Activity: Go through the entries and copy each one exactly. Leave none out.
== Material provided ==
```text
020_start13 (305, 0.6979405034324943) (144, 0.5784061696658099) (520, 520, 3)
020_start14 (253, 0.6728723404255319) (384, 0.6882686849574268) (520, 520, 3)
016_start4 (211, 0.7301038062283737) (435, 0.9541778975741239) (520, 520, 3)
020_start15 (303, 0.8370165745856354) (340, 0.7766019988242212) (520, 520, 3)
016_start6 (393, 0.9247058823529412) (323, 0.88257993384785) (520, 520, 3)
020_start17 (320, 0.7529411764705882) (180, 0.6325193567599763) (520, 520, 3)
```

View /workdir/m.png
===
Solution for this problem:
```text
020_start13 (305, 0.6979405034324943) (144, 0.5784061696658099) (520, 520, 3)
020_start14 (253, 0.6728723404255319) (384, 0.6882686849574268) (520, 520, 3)
016_start4 (211, 0.7301038062283737) (435, 0.9541778975741239) (520, 520, 3)
020_start15 (303, 0.8370165745856354) (340, 0.7766019988242212) (520, 520, 3)
016_start6 (393, 0.9247058823529412) (323, 0.88257993384785) (520, 520, 3)
020_start17 (320, 0.7529411764705882) (180, 0.6325193567599763) (520, 520, 3)
```

View /workdir/m.png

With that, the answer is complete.